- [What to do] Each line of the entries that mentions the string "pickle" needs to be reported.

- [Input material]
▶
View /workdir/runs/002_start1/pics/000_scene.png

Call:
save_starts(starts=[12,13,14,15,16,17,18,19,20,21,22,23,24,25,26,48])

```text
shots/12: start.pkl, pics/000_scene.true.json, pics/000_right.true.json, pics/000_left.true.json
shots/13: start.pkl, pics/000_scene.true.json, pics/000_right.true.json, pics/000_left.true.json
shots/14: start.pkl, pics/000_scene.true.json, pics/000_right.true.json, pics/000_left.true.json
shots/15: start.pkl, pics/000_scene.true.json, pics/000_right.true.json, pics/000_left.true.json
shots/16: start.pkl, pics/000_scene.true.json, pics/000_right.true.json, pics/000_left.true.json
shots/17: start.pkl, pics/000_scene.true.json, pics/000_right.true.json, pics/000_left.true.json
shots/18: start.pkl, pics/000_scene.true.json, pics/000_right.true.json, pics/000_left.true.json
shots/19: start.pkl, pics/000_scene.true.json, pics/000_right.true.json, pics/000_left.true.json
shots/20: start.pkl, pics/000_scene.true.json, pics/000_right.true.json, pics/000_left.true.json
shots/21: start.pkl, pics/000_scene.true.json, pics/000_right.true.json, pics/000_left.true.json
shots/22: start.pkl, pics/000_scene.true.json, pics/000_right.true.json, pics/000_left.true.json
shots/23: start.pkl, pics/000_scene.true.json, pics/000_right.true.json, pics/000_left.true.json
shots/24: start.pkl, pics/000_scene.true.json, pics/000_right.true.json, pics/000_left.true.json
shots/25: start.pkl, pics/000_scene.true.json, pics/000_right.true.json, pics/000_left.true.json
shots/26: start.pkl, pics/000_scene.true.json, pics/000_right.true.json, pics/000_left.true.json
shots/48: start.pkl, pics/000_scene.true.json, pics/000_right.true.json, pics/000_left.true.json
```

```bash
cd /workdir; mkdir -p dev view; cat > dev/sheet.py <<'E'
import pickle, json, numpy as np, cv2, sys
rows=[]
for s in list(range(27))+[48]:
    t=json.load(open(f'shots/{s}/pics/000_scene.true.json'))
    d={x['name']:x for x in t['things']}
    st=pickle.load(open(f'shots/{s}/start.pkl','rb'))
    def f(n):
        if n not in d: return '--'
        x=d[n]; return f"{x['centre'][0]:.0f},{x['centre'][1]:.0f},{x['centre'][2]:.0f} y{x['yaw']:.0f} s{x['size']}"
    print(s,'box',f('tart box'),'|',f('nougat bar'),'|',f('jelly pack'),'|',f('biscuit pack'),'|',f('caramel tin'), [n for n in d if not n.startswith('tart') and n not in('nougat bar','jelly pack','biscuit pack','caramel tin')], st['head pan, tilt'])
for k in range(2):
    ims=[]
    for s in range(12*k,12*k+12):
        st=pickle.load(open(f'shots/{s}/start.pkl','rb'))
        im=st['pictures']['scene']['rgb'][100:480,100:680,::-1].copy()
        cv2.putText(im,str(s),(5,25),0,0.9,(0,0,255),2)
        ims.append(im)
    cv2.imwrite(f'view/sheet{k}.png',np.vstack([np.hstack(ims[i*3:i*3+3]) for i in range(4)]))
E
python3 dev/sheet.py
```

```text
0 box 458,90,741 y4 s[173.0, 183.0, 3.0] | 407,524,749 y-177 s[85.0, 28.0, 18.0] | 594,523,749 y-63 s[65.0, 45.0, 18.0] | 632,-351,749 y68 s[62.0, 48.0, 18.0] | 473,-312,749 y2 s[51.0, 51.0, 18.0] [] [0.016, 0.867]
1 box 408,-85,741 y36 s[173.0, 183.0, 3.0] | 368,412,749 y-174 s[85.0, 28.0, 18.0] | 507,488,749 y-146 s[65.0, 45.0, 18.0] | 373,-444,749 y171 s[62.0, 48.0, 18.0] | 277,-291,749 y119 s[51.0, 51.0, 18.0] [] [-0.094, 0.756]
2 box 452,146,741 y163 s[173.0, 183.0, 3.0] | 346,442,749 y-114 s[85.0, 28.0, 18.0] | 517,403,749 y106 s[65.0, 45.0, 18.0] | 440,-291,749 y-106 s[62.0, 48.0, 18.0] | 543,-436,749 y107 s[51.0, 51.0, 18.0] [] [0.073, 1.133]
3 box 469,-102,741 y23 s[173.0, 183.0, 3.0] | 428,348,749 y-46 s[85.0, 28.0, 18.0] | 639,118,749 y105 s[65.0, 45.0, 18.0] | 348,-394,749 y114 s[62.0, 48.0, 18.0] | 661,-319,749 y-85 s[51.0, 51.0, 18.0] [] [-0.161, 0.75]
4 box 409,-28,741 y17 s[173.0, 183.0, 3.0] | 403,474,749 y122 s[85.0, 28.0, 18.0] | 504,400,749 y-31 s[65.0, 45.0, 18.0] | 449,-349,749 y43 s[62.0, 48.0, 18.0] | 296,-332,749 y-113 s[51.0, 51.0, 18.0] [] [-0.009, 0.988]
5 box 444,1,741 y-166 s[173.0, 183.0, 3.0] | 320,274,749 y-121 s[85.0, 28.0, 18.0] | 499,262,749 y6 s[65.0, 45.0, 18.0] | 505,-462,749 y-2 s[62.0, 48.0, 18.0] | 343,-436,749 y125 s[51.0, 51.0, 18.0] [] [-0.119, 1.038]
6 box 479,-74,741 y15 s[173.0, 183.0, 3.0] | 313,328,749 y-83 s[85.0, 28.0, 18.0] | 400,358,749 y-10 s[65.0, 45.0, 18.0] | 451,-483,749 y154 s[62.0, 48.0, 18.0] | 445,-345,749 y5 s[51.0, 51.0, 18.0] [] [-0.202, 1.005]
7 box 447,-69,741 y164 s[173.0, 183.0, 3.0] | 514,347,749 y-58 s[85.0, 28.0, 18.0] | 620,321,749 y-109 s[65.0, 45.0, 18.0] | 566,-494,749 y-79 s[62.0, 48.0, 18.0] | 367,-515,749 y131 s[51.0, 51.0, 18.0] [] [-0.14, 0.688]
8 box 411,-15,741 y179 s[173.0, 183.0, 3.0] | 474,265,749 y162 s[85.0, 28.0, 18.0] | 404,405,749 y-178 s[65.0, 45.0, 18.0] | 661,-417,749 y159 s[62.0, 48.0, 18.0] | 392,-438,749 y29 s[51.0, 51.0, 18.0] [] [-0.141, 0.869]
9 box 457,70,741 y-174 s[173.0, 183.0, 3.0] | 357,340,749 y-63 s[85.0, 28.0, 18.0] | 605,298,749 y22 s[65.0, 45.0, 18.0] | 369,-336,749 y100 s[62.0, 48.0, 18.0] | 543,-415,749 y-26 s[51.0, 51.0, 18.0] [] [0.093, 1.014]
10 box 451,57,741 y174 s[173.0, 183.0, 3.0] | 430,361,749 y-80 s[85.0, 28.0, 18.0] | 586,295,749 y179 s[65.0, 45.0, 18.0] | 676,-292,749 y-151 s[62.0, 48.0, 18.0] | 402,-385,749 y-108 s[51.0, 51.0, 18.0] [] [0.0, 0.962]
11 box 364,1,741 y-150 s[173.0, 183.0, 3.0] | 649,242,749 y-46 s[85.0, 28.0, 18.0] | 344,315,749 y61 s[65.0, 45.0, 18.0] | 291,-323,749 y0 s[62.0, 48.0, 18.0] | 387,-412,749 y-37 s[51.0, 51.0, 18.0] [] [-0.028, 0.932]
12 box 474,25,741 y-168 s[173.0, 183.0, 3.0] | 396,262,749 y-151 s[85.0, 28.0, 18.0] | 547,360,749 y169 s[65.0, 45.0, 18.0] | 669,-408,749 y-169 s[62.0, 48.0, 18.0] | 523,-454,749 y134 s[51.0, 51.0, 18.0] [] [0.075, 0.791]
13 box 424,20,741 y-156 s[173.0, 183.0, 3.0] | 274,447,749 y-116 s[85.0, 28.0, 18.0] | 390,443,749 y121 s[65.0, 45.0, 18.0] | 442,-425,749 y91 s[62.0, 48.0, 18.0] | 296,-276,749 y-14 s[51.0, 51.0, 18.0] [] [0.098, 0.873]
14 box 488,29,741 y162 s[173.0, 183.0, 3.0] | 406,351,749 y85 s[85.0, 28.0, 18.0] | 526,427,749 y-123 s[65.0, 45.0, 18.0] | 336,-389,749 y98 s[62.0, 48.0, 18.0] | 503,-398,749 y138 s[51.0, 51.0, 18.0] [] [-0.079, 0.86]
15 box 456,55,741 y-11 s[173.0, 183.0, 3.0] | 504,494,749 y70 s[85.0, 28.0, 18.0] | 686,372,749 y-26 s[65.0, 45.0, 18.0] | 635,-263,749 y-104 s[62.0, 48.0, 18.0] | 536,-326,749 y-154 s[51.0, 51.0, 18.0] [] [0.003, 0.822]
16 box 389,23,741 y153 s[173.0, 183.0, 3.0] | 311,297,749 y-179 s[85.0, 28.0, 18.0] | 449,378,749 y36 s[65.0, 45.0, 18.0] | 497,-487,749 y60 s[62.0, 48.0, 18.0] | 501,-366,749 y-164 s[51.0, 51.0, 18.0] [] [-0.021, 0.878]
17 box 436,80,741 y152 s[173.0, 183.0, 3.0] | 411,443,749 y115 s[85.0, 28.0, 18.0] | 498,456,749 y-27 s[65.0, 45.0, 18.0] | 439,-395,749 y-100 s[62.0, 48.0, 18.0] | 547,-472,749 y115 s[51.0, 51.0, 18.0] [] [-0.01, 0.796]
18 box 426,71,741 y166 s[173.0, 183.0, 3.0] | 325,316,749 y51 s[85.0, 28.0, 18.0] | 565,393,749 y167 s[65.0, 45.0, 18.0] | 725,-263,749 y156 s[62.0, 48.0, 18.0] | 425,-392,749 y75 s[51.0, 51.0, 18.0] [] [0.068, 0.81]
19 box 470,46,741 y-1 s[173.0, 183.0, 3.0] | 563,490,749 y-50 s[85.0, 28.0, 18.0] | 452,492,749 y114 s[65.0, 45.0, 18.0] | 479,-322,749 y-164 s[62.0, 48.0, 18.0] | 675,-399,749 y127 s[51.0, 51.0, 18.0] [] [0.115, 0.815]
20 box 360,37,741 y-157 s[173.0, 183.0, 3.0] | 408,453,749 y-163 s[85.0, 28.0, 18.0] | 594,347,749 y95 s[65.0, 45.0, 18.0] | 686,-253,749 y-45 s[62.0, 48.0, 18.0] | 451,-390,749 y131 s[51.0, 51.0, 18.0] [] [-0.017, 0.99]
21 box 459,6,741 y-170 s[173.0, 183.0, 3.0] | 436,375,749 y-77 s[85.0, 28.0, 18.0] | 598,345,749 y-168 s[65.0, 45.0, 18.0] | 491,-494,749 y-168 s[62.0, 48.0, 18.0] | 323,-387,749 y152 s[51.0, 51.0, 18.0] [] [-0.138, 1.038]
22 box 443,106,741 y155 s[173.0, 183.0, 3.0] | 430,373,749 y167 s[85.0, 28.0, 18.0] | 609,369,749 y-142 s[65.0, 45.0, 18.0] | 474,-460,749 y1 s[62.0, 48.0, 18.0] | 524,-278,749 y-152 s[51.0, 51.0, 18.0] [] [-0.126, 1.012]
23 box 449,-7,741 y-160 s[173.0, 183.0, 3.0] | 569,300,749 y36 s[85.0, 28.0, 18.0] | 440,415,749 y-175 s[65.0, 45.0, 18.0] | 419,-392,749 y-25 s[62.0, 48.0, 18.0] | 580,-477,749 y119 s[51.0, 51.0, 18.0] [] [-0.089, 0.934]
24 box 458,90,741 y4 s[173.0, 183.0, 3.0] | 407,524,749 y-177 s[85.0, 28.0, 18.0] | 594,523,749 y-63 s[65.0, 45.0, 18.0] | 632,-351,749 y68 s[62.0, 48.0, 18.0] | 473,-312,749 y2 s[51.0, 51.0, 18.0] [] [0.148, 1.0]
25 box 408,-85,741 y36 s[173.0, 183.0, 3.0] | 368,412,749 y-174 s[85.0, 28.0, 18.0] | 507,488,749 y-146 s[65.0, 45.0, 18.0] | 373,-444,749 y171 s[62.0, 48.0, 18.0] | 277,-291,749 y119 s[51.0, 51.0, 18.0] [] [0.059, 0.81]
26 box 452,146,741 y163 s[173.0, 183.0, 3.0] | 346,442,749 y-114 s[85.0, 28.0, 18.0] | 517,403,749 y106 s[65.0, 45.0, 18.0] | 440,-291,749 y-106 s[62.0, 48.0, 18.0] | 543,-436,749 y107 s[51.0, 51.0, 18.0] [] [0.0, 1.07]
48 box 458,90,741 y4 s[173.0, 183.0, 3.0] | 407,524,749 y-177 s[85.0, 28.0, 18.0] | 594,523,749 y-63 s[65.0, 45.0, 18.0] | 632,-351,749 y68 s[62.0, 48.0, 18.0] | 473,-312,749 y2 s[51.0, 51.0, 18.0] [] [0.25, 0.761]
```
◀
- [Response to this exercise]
import pickle, json, numpy as np, cv2, sys
    st=pickle.load(open(f'shots/{s}/start.pkl','rb'))
        st=pickle.load(open(f'shots/{s}/start.pkl','rb'))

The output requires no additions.